Preface
January 27, 2025 2 minutes • 341 words
The 1997 Asian Crisis and the 2008 Financial Crisis proved that financial crises were systemic and that there was something very wrong with Economics. This led me to do personal research into the history of the ideas that created the current economic system.
From studying economic calculus in university, my gut feeling was that the fishy idea of profit maximization (wherein firms reduce their output in order to raise prices) was the culprit.
I validated this in Adam Smith’s The Wealth of Nations where he attacked the idea that money is wealth, which then led to the profit maximization doctrine which was not present in Classical Economics.
From Smith’s principles, I created a model predicting a global stagflation starting in 2020 wherein the solution would be a barter-credit system that we eventually called Economy-as-a-Service. This realizes Smith’s state institutions mentioned in Book 5, Chapter 2, to facilitate specific commerce sustainably wherein the valuation is based on something tangible, as either wheat or silver.
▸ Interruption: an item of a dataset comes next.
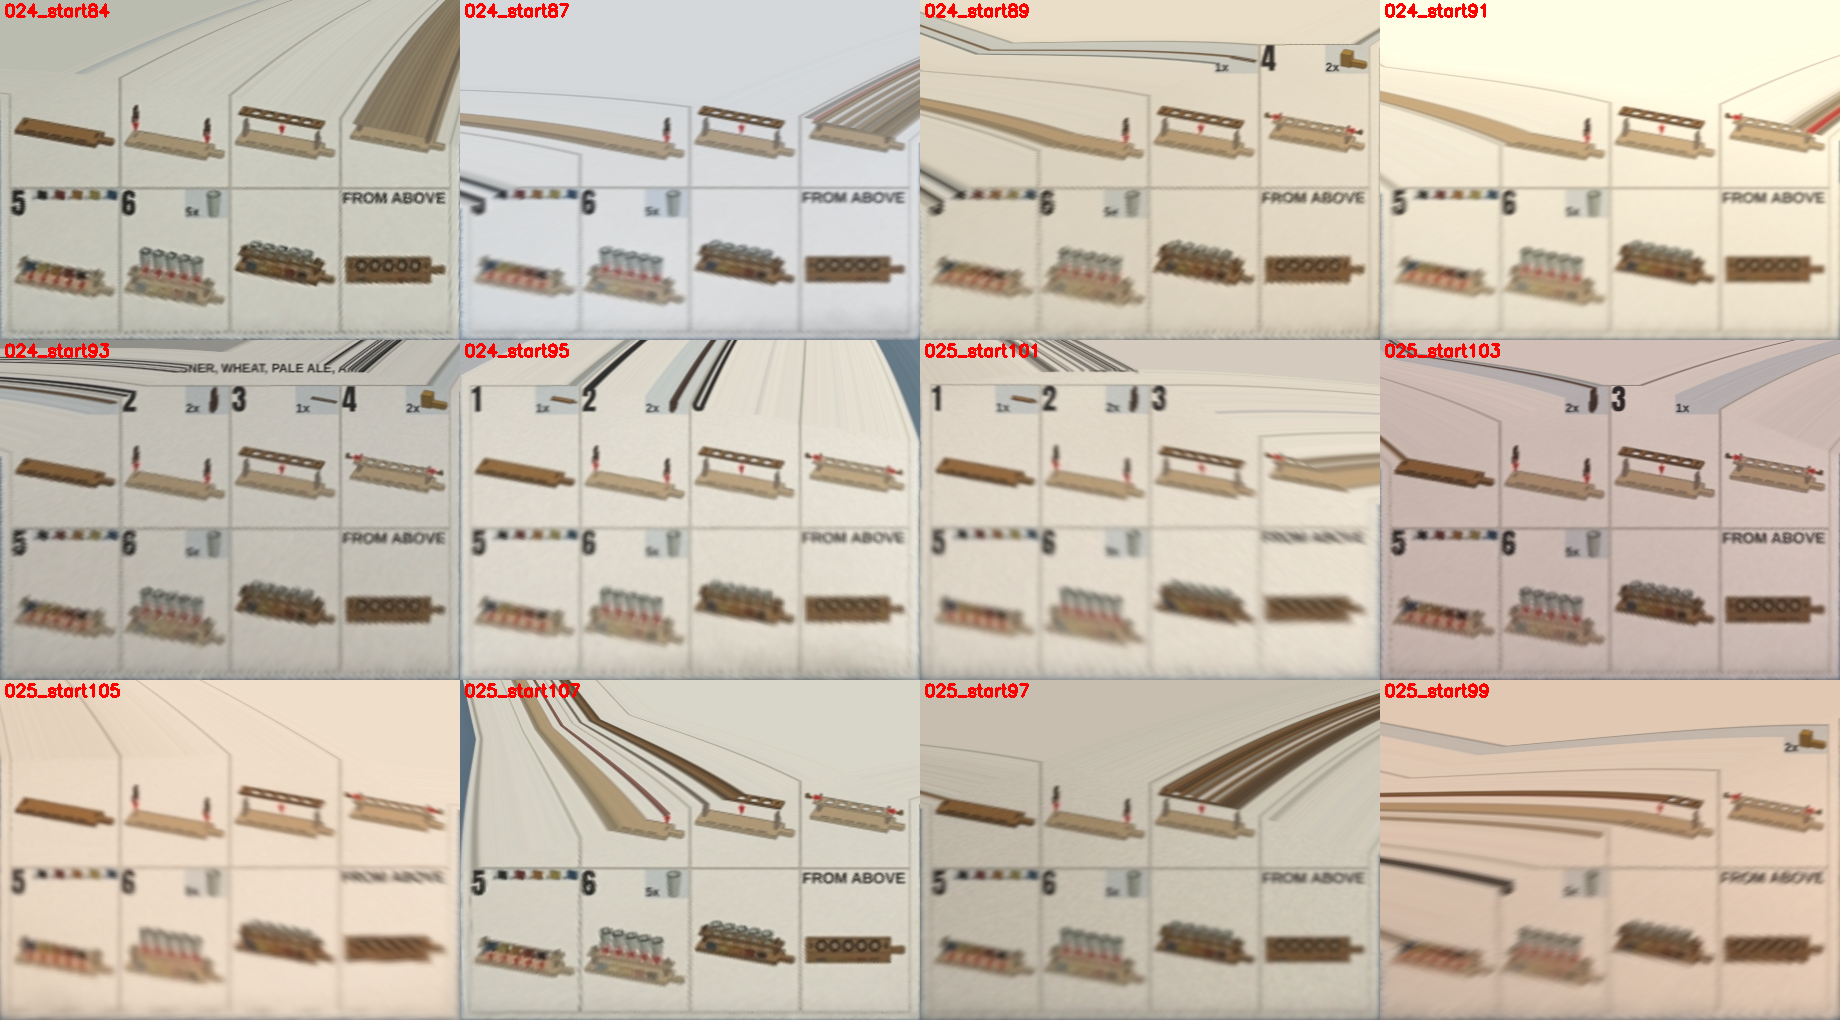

The pandemic happened within the projected time frame, and our system, as a web app, crashed from the surge of users. The reality of the 2020s stagnation, as well as the current chronic inflation, proves that Smith was correct and that his principles are timeless, holding true today and far into the future.
We can then lay down the science of how the prediction was done and why it predicts another global crisis around 2028-2029 unless Neoclassical Economics reverts back to Classical Economics, a clearer version of which is our proposed Supereconomics.
Unlike Economics which is based on static money, as prices, Supereconomics is based on dynamic waves, as relative value. This wave-nature of a supereconomy is driven by desire, explained through the Four Laws of Value, mirroring the Four Laws of Thermodynamics.
This book explains the basics of those Four Laws just as Newton’s Principia Mathematica explained the Laws which established Physics, but uses qualitative solutions to problems instead of mathematical ones. This is because humans have free will to break out of quantitative limitations or constants.